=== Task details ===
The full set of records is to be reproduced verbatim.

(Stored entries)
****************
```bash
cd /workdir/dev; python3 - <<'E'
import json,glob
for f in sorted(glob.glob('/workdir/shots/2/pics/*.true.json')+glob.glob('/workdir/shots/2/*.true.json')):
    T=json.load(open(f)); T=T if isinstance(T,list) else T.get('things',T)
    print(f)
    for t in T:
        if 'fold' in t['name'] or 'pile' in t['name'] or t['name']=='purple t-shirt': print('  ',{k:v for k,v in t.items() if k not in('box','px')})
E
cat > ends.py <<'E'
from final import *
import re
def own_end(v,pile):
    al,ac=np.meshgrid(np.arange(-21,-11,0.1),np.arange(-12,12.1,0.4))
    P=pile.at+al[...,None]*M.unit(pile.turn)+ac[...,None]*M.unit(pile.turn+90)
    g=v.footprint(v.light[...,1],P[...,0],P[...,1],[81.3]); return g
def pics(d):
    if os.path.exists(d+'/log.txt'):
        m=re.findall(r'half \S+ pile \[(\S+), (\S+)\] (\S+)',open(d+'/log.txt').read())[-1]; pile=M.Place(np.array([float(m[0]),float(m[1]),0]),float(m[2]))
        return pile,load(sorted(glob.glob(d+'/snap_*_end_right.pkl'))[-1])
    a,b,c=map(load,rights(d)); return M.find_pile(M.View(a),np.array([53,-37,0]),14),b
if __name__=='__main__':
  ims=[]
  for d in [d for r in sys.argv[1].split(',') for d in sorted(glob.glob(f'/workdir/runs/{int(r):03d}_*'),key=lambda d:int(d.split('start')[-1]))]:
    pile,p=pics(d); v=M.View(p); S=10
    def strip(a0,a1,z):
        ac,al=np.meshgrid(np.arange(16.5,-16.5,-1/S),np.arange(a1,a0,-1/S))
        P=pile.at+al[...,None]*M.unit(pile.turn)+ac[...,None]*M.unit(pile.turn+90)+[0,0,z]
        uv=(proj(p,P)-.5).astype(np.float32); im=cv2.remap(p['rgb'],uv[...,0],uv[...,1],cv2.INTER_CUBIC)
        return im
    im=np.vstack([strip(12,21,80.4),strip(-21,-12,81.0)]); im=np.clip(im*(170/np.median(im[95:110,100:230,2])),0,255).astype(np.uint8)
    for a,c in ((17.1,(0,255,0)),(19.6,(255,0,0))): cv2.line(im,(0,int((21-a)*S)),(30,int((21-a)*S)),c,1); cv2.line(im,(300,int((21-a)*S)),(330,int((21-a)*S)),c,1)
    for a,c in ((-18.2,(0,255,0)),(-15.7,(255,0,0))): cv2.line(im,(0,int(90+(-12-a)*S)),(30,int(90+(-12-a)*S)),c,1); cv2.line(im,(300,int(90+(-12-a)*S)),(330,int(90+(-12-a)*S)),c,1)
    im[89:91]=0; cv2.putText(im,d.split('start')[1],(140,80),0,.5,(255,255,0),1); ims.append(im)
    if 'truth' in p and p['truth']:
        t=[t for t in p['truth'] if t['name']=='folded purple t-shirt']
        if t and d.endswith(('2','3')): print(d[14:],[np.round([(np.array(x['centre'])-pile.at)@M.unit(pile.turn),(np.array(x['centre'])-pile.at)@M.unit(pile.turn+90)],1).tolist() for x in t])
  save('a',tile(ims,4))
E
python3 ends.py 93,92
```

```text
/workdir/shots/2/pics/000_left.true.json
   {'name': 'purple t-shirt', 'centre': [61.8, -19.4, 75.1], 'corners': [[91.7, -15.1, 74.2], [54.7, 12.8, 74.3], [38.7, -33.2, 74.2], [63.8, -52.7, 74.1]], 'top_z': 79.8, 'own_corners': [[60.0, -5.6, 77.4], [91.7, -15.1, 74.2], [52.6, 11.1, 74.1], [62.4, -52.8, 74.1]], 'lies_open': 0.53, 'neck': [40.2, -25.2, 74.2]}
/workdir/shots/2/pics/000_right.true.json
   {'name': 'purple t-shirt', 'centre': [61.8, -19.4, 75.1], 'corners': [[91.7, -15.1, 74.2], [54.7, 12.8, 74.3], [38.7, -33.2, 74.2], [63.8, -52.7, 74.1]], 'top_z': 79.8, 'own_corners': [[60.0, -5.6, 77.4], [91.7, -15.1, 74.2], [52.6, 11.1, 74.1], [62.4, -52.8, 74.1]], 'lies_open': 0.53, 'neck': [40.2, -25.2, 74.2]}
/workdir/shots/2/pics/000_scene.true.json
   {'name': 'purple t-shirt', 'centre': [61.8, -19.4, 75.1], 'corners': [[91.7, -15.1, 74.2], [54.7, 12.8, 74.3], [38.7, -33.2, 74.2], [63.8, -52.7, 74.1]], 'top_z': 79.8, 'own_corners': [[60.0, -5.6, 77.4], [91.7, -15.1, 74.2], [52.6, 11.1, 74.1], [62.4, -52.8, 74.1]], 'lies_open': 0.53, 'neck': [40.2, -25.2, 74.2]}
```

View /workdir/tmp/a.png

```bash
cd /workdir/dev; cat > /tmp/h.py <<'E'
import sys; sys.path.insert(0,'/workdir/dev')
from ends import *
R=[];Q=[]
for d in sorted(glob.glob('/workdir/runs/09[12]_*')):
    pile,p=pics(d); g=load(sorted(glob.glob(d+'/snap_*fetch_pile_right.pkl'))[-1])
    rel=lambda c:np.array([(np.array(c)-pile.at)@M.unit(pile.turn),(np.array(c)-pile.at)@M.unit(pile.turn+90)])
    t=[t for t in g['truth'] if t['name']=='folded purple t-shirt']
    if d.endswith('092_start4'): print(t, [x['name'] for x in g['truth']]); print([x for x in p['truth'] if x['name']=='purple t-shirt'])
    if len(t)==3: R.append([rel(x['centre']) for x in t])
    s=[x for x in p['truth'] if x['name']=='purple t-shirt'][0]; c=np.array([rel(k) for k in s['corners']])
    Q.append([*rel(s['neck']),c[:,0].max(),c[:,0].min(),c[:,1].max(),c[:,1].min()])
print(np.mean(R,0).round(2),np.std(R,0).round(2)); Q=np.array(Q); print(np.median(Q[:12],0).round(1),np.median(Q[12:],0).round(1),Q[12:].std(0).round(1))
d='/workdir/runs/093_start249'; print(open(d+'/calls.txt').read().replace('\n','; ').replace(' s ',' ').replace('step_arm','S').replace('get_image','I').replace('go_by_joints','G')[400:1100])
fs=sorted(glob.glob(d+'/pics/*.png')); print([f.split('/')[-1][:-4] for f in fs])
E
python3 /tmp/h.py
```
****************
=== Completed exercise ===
```bash
cd /workdir/dev; python3 - <<'E'
import json,glob
for f in sorted(glob.glob('/workdir/shots/2/pics/*.true.json')+glob.glob('/workdir/shots/2/*.true.json')):
    T=json.load(open(f)); T=T if isinstance(T,list) else T.get('things',T)
    print(f)
    for t in T:
        if 'fold' in t['name'] or 'pile' in t['name'] or t['name']=='purple t-shirt': print('  ',{k:v for k,v in t.items() if k not in('box','px')})
E
cat > ends.py <<'E'
from final import *
import re
def own_end(v,pile):
    al,ac=np.meshgrid(np.arange(-21,-11,0.1),np.arange(-12,12.1,0.4))
    P=pile.at+al[...,None]*M.unit(pile.turn)+ac[...,None]*M.unit(pile.turn+90)
    g=v.footprint(v.light[...,1],P[...,0],P[...,1],[81.3]); return g
def pics(d):
    if os.path.exists(d+'/log.txt'):
        m=re.findall(r'half \S+ pile \[(\S+), (\S+)\] (\S+)',open(d+'/log.txt').read())[-1]; pile=M.Place(np.array([float(m[0]),float(m[1]),0]),float(m[2]))
        return pile,load(sorted(glob.glob(d+'/snap_*_end_right.pkl'))[-1])
    a,b,c=map(load,rights(d)); return M.find_pile(M.View(a),np.array([53,-37,0]),14),b
if __name__=='__main__':
  ims=[]
  for d in [d for r in sys.argv[1].split(',') for d in sorted(glob.glob(f'/workdir/runs/{int(r):03d}_*'),key=lambda d:int(d.split('start')[-1]))]:
    pile,p=pics(d); v=M.View(p); S=10
    def strip(a0,a1,z):
        ac,al=np.meshgrid(np.arange(16.5,-16.5,-1/S),np.arange(a1,a0,-1/S))
        P=pile.at+al[...,None]*M.unit(pile.turn)+ac[...,None]*M.unit(pile.turn+90)+[0,0,z]
        uv=(proj(p,P)-.5).astype(np.float32); im=cv2.remap(p['rgb'],uv[...,0],uv[...,1],cv2.INTER_CUBIC)
        return im
    im=np.vstack([strip(12,21,80.4),strip(-21,-12,81.0)]); im=np.clip(im*(170/np.median(im[95:110,100:230,2])),0,255).astype(np.uint8)
    for a,c in ((17.1,(0,255,0)),(19.6,(255,0,0))): cv2.line(im,(0,int((21-a)*S)),(30,int((21-a)*S)),c,1); cv2.line(im,(300,int((21-a)*S)),(330,int((21-a)*S)),c,1)
    for a,c in ((-18.2,(0,255,0)),(-15.7,(255,0,0))): cv2.line(im,(0,int(90+(-12-a)*S)),(30,int(90+(-12-a)*S)),c,1); cv2.line(im,(300,int(90+(-12-a)*S)),(330,int(90+(-12-a)*S)),c,1)
    im[89:91]=0; cv2.putText(im,d.split('start')[1],(140,80),0,.5,(255,255,0),1); ims.append(im)
    if 'truth' in p and p['truth']:
        t=[t for t in p['truth'] if t['name']=='folded purple t-shirt']
        if t and d.endswith(('2','3')): print(d[14:],[np.round([(np.array(x['centre'])-pile.at)@M.unit(pile.turn),(np.array(x['centre'])-pile.at)@M.unit(pile.turn+90)],1).tolist() for x in t])
  save('a',tile(ims,4))
E
python3 ends.py 93,92
```

```text
/workdir/shots/2/pics/000_left.true.json
   {'name': 'purple t-shirt', 'centre': [61.8, -19.4, 75.1], 'corners': [[91.7, -15.1, 74.2], [54.7, 12.8, 74.3], [38.7, -33.2, 74.2], [63.8, -52.7, 74.1]], 'top_z': 79.8, 'own_corners': [[60.0, -5.6, 77.4], [91.7, -15.1, 74.2], [52.6, 11.1, 74.1], [62.4, -52.8, 74.1]], 'lies_open': 0.53, 'neck': [40.2, -25.2, 74.2]}
/workdir/shots/2/pics/000_right.true.json
   {'name': 'purple t-shirt', 'centre': [61.8, -19.4, 75.1], 'corners': [[91.7, -15.1, 74.2], [54.7, 12.8, 74.3], [38.7, -33.2, 74.2], [63.8, -52.7, 74.1]], 'top_z': 79.8, 'own_corners': [[60.0, -5.6, 77.4], [91.7, -15.1, 74.2], [52.6, 11.1, 74.1], [62.4, -52.8, 74.1]], 'lies_open': 0.53, 'neck': [40.2, -25.2, 74.2]}
/workdir/shots/2/pics/000_scene.true.json
   {'name': 'purple t-shirt', 'centre': [61.8, -19.4, 75.1], 'corners': [[91.7, -15.1, 74.2], [54.7, 12.8, 74.3], [38.7, -33.2, 74.2], [63.8, -52.7, 74.1]], 'top_z': 79.8, 'own_corners': [[60.0, -5.6, 77.4], [91.7, -15.1, 74.2], [52.6, 11.1, 74.1], [62.4, -52.8, 74.1]], 'lies_open': 0.53, 'neck': [40.2, -25.2, 74.2]}
```

View /workdir/tmp/a.png

```bash
cd /workdir/dev; cat > /tmp/h.py <<'E'
import sys; sys.path.insert(0,'/workdir/dev')
from ends import *
R=[];Q=[]
for d in sorted(glob.glob('/workdir/runs/09[12]_*')):
    pile,p=pics(d); g=load(sorted(glob.glob(d+'/snap_*fetch_pile_right.pkl'))[-1])
    rel=lambda c:np.array([(np.array(c)-pile.at)@M.unit(pile.turn),(np.array(c)-pile.at)@M.unit(pile.turn+90)])
    t=[t for t in g['truth'] if t['name']=='folded purple t-shirt']
    if d.endswith('092_start4'): print(t, [x['name'] for x in g['truth']]); print([x for x in p['truth'] if x['name']=='purple t-shirt'])
    if len(t)==3: R.append([rel(x['centre']) for x in t])
    s=[x for x in p['truth'] if x['name']=='purple t-shirt'][0]; c=np.array([rel(k) for k in s['corners']])
    Q.append([*rel(s['neck']),c[:,0].max(),c[:,0].min(),c[:,1].max(),c[:,1].min()])
print(np.mean(R,0).round(2),np.std(R,0).round(2)); Q=np.array(Q); print(np.median(Q[:12],0).round(1),np.median(Q[12:],0).round(1),Q[12:].std(0).round(1))
d='/workdir/runs/093_start249'; print(open(d+'/calls.txt').read().replace('\n','; ').replace(' s ',' ').replace('step_arm','S').replace('get_image','I').replace('go_by_joints','G')[400:1100])
fs=sorted(glob.glob(d+'/pics/*.png')); print([f.split('/')[-1][:-4] for f in fs])
E
python3 /tmp/h.py
```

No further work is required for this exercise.